I get to mile 8 and see the beloved Deltas.  I sneak a quick hug from Katherine, not in her dress as promised but I’m so glad to see her that I overlook it.

Eight and nine were inside the park and very scenic.  I notice a tingling in my right foot but run on.  More than a third finished!  I catch the InsideOut crew – Lisa, Donna and Kiersten for the first time in the park.  Lisa and Donna have cameras and I give my best fun/triumphant pose.  Thinking of Kiersten keeps me occupied for the rest of Overton Park.  This year she completed an Ironman Triathlon and won her age division.  She’s run in multiple marathons and is someone I look to for fitness inspiration.
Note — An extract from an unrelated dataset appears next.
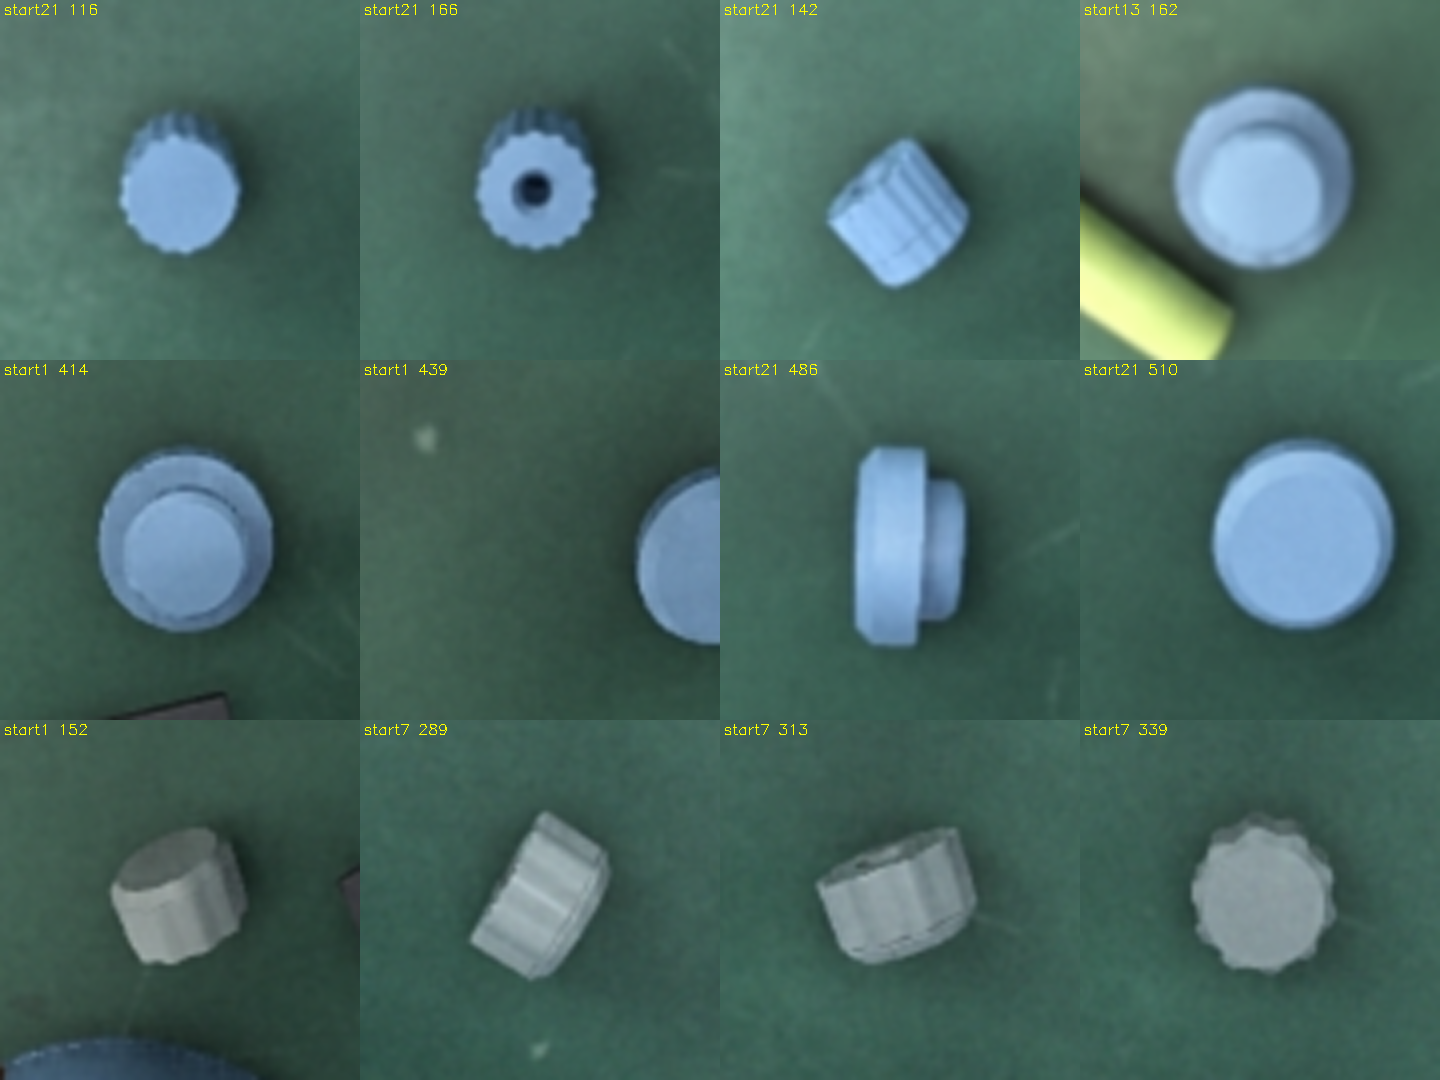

Mile 10 and 11 are a long, straight stretch down Poplar but Chris is going to be at Angelus, right past mile 10.  I run past Angelus and he’s not there.  Maybe he’s at McNeil with Marc and Jeff.  Get to McNeil and still don’t see them.  A little disappointed, I cheer myself up by convincing myself it’s because I was running faster than I anticipated and they just missed me.

Eleven goes right past another children’s hospital – LeBonheur.  There is construction underway for a new wing of the hospital and the kids’ faces are blown up and cover the fences for that entire block.  Seeing the smiles and hope on their faces was like having twenty more cheerleaders on the run.  My energy was instantly re-filled.  If they can fight, I can absolutely finish this marathon.  Someone trips on the trolley tracks in mile twelve and I’m thankful it wasn’t me!  She hops up and keeps running while I squeeze down some more Gu.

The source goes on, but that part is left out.